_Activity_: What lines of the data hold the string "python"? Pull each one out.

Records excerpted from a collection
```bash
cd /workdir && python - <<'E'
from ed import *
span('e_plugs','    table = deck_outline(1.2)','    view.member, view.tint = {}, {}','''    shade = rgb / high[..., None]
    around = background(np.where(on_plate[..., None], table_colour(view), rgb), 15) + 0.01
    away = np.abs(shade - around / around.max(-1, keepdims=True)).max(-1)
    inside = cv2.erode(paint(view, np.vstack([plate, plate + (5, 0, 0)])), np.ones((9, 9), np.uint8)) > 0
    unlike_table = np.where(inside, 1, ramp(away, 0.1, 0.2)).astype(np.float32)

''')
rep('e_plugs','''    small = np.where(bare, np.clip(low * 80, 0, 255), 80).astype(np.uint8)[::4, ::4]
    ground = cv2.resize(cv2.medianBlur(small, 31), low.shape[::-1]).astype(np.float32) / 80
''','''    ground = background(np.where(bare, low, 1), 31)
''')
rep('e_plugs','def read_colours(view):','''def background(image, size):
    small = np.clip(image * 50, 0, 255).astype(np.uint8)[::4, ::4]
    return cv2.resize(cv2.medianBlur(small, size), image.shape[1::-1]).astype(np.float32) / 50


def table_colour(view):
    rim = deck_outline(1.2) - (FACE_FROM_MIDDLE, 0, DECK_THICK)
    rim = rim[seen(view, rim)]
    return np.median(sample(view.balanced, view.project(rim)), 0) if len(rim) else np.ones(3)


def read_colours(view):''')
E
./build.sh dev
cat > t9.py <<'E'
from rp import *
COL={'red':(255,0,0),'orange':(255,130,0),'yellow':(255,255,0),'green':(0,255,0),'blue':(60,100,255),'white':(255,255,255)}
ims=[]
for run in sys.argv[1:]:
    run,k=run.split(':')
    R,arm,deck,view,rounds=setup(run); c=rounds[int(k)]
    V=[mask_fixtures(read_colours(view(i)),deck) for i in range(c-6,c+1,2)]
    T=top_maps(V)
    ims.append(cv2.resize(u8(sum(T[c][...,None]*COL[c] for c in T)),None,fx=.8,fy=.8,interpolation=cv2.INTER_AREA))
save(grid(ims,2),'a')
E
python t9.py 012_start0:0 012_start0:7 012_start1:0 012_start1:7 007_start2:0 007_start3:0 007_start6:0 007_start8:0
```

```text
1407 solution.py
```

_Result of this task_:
cd /workdir && python - <<'E'
python t9.py 012_start0:0 012_start0:7 012_start1:0 012_start1:7 007_start2:0 007_start3:0 007_start6:0 007_start8:0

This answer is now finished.